Why would I choose to limit my Self? Or choose to limit my reality? All of reality is mine, and mine to give! In giving and sharing, my joy increases, expanding my Love, expanding Life!
Here we are at day 06…and uncertainty, doubt, and fear have shown up. They do, you know….show up. Fortunately, I’m familiar enough with these (and thankful that I am) that I was able to recognize them. They still threw me into a spin though.
The core thoughts were:
Uncertainty: “I don’t know what I am doing.” “What am I doing?”
Doubt: “This isn’t doing anything…” “I’m not doing anything…” “What good is this? Am I?”
Fear: “Nothing is changing!” “I don’t feel any different!” “I have to change; I have to do more, be more…”
I am always thankful and relieved when I get to the other side of these thoughts, like voices in my head, goading, chiding, belittling me. But until I do, until I can just tell them to be quiet, “be still”, I feel worked up and spinning.

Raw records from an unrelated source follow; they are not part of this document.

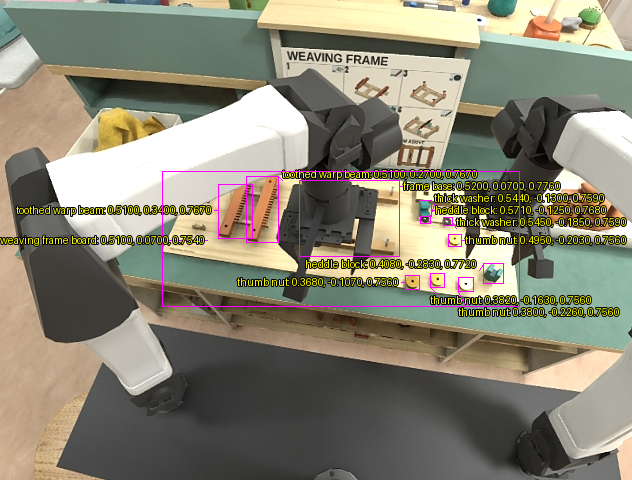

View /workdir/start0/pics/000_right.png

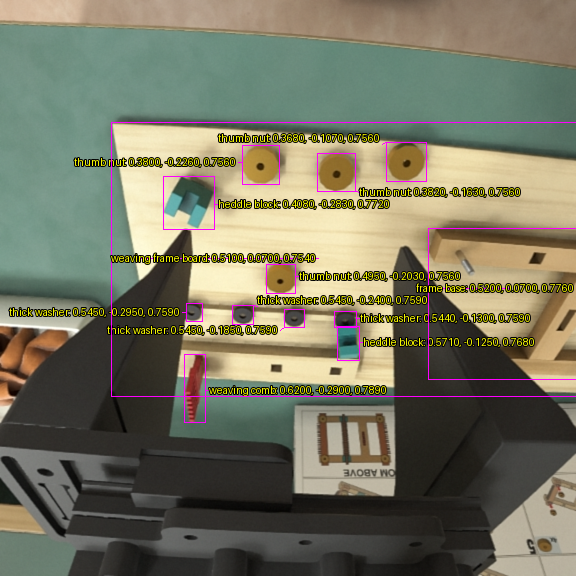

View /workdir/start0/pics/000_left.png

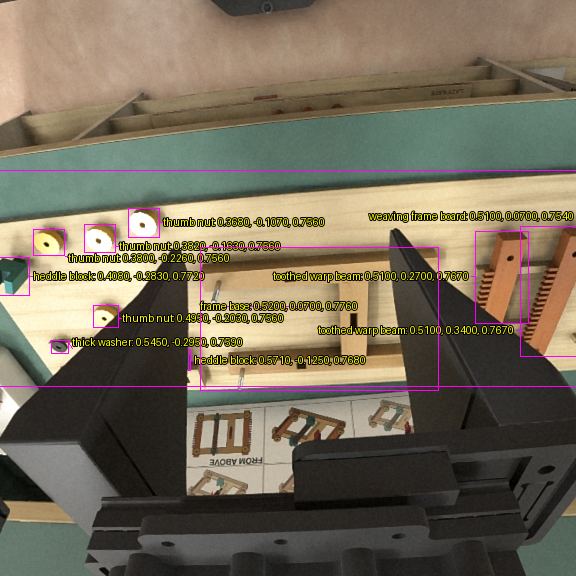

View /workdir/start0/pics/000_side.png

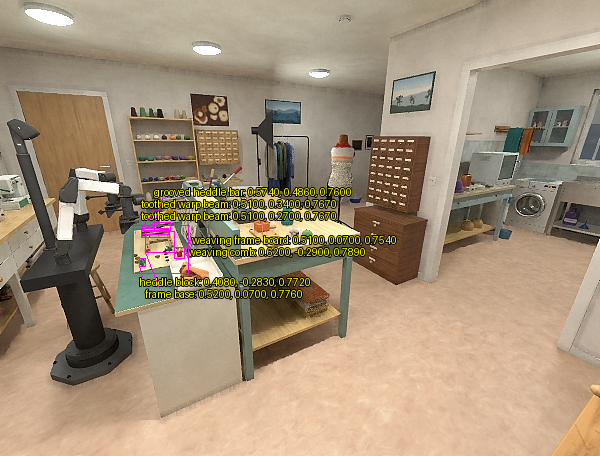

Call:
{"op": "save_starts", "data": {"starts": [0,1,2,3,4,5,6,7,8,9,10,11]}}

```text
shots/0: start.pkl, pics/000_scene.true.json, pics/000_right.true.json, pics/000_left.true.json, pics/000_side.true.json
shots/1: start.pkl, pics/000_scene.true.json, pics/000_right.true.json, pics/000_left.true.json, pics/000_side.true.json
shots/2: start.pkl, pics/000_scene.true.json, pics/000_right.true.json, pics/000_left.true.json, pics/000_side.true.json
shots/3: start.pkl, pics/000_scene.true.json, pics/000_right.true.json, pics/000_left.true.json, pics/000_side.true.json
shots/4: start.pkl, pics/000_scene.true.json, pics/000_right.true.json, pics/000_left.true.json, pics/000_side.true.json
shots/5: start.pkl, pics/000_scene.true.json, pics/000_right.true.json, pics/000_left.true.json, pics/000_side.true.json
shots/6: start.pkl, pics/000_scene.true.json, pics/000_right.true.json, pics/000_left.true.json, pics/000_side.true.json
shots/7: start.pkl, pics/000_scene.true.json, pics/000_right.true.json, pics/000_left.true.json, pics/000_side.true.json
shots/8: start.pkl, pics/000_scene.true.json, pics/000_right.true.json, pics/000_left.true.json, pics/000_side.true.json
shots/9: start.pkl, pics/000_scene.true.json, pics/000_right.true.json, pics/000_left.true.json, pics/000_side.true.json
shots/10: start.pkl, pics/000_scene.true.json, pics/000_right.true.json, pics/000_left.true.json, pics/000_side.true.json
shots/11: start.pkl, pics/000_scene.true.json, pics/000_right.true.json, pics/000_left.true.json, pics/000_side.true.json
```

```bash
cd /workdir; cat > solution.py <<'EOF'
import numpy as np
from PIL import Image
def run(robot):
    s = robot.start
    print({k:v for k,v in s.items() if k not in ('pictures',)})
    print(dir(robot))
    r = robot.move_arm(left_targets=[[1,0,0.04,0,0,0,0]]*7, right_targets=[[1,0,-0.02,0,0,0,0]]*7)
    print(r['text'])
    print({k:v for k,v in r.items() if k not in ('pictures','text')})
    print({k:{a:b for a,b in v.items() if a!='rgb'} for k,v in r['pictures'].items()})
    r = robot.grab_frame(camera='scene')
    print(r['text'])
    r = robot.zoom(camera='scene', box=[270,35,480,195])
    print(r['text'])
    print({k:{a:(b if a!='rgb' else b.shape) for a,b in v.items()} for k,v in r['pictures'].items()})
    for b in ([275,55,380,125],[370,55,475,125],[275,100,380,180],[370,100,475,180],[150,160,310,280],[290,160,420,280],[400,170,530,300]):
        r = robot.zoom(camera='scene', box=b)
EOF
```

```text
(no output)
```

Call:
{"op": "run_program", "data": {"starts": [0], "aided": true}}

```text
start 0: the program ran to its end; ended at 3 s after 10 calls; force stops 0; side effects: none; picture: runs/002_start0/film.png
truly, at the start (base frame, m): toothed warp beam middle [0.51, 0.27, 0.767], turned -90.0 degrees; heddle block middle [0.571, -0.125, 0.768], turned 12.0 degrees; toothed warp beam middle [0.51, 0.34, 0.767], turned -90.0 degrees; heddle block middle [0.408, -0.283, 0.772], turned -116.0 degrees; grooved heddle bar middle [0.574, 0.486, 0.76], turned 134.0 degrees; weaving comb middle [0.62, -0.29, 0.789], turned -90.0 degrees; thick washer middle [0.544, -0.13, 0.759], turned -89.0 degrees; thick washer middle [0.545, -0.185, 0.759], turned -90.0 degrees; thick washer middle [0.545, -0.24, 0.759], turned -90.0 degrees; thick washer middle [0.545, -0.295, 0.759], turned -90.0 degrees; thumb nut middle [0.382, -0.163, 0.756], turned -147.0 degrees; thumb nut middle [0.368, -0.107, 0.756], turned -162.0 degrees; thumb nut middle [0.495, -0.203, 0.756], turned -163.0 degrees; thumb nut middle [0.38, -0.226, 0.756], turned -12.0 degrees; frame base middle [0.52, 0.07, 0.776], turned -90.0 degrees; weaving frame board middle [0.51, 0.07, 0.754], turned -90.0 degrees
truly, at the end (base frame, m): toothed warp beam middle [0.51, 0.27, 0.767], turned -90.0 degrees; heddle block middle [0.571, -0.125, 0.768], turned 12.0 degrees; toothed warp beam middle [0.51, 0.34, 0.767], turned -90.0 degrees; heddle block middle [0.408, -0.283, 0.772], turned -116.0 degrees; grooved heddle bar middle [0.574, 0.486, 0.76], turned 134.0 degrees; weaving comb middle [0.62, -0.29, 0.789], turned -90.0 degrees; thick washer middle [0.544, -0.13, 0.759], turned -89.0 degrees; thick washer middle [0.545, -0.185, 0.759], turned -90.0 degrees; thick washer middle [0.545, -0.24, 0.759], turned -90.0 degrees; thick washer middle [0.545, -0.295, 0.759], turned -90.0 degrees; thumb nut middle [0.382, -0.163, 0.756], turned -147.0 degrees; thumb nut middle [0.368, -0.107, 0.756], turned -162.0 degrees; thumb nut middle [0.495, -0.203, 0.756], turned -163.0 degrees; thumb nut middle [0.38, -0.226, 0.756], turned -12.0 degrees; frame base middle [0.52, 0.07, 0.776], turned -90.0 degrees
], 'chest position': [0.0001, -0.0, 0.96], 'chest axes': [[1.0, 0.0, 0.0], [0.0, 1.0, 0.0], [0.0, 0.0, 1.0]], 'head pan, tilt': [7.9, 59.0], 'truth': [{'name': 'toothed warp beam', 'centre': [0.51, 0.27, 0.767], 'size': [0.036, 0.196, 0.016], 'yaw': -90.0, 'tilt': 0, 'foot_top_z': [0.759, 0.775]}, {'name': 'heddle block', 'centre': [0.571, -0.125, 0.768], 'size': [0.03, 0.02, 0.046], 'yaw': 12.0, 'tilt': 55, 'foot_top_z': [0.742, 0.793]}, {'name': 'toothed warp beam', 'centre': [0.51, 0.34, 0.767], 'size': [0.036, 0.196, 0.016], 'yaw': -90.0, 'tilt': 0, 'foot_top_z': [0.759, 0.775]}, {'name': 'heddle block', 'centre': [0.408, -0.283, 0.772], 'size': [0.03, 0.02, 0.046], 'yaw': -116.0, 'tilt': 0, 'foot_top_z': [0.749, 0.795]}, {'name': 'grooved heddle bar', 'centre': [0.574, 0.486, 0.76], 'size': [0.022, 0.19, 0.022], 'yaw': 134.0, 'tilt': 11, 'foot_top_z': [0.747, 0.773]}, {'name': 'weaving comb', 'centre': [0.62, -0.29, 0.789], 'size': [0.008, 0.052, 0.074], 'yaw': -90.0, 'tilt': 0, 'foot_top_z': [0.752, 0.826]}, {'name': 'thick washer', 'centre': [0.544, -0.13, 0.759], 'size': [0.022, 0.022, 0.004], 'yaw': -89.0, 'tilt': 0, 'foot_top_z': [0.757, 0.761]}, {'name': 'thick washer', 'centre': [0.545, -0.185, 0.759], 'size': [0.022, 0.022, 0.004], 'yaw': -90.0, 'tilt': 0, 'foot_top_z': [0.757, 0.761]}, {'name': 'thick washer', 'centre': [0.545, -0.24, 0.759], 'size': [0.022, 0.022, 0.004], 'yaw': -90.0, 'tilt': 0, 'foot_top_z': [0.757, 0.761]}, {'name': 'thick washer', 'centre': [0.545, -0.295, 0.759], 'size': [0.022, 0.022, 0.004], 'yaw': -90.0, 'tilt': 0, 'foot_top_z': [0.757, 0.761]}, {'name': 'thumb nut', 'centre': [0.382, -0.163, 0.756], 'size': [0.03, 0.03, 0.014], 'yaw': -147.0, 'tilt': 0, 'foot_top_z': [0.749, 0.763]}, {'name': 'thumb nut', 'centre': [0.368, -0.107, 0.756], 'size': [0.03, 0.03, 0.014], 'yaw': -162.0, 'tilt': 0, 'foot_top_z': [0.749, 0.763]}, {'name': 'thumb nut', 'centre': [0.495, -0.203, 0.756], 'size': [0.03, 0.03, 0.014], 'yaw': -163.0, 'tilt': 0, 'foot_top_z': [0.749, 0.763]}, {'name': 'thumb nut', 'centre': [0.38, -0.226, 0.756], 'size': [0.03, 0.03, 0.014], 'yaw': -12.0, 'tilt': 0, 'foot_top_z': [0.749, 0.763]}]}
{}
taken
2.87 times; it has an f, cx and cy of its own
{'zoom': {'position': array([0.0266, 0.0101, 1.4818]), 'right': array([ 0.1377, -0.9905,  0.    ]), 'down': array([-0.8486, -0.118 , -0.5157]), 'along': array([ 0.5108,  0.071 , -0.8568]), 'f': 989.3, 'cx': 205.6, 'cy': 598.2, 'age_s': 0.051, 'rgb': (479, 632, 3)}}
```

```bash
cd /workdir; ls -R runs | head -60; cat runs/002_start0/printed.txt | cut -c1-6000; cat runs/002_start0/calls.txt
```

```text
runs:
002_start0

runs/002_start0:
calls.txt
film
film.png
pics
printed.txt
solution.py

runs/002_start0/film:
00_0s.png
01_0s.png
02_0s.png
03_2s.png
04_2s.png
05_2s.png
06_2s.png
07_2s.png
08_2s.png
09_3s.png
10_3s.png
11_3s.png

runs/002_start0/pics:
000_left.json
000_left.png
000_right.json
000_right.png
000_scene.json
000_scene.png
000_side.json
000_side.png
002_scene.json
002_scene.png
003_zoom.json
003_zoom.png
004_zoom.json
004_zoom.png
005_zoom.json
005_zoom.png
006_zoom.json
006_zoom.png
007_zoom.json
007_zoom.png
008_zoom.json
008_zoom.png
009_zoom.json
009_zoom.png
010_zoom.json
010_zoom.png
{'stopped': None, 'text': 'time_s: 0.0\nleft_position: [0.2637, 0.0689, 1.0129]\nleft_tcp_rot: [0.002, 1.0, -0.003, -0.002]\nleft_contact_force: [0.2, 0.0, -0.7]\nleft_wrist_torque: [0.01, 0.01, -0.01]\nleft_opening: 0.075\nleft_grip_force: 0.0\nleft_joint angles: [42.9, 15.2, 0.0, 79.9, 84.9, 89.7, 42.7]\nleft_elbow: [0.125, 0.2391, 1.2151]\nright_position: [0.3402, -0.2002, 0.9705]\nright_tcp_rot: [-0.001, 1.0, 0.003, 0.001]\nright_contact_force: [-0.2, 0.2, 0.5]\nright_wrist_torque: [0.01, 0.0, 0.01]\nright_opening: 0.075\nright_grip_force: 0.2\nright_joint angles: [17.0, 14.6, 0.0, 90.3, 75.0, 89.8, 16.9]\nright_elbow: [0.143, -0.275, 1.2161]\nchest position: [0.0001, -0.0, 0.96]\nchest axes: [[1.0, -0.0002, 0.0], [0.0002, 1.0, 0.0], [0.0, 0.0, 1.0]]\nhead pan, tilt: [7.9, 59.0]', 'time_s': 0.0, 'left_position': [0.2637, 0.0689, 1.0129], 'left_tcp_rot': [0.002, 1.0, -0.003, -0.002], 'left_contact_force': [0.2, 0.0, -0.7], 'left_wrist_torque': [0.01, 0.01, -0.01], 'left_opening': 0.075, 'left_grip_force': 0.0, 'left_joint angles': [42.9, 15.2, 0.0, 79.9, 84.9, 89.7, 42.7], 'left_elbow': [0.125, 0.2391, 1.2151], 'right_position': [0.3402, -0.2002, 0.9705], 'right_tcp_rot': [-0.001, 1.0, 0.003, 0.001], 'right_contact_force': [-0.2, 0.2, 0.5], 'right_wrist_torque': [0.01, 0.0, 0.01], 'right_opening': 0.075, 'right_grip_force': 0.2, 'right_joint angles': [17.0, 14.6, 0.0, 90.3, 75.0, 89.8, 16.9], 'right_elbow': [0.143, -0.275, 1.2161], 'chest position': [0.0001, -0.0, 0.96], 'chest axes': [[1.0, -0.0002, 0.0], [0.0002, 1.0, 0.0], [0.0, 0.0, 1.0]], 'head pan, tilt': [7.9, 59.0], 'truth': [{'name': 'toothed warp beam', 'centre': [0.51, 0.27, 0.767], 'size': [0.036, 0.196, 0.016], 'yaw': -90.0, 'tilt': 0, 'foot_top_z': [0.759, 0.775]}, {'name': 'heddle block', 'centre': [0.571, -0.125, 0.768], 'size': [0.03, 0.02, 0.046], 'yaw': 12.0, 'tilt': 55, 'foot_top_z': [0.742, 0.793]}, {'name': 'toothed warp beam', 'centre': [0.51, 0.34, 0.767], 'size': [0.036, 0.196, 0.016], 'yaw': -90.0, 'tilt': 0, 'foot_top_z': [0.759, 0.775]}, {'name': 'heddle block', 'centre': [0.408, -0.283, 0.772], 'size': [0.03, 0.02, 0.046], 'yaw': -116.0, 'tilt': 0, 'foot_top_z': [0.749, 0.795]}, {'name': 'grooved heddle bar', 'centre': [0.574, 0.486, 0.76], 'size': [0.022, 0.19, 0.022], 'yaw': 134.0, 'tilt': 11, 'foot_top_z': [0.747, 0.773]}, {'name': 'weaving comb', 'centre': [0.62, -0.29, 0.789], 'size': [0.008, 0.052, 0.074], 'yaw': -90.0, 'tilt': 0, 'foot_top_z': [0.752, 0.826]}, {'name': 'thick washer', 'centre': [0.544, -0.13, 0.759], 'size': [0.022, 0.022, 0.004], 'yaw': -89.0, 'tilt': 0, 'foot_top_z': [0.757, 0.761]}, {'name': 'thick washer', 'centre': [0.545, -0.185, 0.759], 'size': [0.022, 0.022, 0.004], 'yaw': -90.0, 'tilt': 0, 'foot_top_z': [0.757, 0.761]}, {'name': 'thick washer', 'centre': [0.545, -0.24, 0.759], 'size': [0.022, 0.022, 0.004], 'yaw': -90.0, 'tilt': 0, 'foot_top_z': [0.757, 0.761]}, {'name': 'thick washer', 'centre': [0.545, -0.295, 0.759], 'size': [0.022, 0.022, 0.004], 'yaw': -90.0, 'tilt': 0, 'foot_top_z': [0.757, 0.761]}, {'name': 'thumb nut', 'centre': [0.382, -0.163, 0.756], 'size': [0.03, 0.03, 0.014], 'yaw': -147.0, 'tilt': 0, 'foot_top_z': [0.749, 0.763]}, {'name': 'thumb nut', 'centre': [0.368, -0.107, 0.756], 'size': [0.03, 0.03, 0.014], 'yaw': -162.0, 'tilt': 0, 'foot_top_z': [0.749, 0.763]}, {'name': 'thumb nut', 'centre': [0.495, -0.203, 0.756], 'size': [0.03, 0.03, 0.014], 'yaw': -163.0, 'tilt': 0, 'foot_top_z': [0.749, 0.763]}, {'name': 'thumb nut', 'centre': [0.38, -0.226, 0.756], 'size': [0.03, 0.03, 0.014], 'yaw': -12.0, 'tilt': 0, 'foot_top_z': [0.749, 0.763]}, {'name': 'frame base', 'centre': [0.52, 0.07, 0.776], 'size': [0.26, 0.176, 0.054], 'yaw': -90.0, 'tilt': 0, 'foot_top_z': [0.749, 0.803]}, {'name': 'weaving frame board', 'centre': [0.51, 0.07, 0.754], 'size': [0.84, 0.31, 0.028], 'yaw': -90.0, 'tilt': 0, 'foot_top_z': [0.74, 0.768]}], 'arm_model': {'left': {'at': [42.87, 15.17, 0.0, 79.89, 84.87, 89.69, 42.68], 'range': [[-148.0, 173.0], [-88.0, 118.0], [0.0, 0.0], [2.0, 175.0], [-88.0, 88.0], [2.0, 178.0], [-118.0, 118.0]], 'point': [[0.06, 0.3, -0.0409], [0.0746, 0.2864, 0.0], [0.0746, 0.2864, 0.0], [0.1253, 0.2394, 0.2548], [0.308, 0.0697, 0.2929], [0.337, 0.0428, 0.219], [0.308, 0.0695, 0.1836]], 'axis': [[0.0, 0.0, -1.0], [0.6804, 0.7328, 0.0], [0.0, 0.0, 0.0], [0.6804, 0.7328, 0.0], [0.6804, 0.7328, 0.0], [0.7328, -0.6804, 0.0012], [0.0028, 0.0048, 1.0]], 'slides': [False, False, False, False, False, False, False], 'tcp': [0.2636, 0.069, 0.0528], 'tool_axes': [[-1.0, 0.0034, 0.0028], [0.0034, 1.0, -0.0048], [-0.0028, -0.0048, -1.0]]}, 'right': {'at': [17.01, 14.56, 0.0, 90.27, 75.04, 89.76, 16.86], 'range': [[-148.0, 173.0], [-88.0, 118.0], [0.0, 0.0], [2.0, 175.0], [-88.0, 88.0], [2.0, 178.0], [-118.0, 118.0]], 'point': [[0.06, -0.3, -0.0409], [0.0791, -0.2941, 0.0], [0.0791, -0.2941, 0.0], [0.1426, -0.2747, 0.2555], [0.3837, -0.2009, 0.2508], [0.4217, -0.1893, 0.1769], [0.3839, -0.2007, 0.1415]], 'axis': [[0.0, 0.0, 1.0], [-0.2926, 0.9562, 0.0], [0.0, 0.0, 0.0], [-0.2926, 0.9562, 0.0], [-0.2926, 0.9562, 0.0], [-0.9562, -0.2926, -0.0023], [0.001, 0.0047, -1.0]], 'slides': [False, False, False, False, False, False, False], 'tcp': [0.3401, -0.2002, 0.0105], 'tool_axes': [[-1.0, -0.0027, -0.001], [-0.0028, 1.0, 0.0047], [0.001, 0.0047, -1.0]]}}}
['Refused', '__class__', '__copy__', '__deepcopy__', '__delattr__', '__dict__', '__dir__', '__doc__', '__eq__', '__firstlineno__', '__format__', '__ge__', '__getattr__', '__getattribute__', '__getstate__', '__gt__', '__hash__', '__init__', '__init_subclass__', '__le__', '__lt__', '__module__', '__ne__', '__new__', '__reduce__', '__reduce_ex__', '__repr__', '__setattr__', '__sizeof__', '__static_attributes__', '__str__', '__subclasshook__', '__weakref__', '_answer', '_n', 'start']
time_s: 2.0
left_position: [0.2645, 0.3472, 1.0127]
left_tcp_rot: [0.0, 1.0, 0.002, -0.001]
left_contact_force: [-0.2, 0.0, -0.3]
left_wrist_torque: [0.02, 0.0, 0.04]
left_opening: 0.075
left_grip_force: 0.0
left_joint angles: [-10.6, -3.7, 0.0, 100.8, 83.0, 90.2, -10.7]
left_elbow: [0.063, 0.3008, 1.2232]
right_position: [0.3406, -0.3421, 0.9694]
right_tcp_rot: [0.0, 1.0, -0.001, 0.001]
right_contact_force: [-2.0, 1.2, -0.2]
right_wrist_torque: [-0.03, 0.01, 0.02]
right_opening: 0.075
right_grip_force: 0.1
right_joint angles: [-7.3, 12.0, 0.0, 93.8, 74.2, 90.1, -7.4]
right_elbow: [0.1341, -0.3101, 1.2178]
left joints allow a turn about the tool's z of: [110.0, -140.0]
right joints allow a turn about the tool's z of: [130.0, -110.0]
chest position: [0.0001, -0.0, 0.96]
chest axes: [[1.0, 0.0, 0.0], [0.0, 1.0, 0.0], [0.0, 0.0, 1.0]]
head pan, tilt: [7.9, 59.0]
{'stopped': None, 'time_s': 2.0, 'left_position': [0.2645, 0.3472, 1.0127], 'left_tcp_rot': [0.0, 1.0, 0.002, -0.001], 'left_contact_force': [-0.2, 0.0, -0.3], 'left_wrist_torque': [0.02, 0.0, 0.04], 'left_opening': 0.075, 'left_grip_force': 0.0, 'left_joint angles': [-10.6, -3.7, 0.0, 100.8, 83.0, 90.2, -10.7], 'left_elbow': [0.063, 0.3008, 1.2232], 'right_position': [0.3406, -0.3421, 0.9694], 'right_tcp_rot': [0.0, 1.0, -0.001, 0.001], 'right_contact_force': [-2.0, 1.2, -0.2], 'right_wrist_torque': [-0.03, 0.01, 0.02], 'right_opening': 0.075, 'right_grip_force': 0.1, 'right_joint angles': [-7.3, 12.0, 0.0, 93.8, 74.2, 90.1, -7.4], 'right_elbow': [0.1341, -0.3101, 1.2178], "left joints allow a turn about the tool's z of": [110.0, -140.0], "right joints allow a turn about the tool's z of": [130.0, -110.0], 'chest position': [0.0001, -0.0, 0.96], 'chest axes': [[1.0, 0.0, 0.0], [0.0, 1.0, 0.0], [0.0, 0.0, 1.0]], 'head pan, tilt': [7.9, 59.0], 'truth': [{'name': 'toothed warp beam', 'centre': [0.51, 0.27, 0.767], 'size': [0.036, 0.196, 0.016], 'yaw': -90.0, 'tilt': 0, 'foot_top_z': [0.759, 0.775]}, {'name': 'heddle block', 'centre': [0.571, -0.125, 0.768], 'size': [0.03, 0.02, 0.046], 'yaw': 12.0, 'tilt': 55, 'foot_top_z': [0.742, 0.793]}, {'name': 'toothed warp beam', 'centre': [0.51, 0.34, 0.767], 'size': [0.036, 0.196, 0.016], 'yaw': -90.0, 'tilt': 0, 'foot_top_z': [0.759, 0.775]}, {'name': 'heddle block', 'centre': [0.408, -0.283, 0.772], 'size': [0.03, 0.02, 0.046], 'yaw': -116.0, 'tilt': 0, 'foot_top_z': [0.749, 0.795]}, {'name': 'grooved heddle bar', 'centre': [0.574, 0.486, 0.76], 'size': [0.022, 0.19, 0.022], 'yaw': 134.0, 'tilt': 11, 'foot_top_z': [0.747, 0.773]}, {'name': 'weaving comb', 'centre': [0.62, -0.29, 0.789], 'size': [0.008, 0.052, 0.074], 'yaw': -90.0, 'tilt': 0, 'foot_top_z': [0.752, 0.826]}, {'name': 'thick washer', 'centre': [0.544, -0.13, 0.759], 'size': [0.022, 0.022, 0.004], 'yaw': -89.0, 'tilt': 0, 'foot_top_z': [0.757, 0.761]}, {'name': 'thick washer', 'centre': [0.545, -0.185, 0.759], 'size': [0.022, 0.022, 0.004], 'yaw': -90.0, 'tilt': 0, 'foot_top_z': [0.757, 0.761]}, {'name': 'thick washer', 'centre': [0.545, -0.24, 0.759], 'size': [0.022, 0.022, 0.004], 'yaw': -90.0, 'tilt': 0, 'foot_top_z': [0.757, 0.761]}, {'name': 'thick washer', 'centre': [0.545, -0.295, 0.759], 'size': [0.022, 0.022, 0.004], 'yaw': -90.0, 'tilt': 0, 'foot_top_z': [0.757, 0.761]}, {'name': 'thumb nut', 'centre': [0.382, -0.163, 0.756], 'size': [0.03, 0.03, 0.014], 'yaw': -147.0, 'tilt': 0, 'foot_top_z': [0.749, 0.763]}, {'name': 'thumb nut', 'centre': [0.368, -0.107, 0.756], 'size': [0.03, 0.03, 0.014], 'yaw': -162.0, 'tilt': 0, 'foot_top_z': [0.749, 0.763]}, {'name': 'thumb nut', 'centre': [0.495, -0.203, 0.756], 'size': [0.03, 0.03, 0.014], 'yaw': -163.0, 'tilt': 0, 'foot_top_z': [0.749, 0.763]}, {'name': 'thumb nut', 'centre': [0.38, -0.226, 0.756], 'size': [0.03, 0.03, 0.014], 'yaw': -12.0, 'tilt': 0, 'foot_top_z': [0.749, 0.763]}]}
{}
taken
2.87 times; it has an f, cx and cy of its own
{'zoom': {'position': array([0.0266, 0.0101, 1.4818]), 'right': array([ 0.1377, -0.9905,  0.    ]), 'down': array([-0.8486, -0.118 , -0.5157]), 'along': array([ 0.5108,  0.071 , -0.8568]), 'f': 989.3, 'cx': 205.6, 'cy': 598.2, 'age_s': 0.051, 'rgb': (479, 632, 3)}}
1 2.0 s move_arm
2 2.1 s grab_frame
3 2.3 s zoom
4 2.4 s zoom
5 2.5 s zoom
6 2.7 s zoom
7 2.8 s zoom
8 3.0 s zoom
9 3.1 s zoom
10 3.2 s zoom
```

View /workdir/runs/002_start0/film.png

I fasted for day 06, ingesting only liquids, no solid foods. Fasting is one of the tools I use to get from one side of thoughts like these to the other side. It wasn’t actually intentional to fast because of my mind’s goading over-activity; I had planned to fast not knowing these emotions were going to show up. But I am glad it worked out like that. Fasting is a very “lifting” experience; it really helps to clear my mind and emotions…or maybe I am just too busy thinking about how hungry I am to pay much attention to my uncertainty, doubt, and fear. Sometimes contemplation only gets me so far, before it becomes part of the spinning itself. The mind can’t always control the mind. That’s where the physical practices come in really handy.
I still feel raw and exposed, and even still feel some uncertainty, but overlaying this is assurance: I am where I need to be and everything is okay.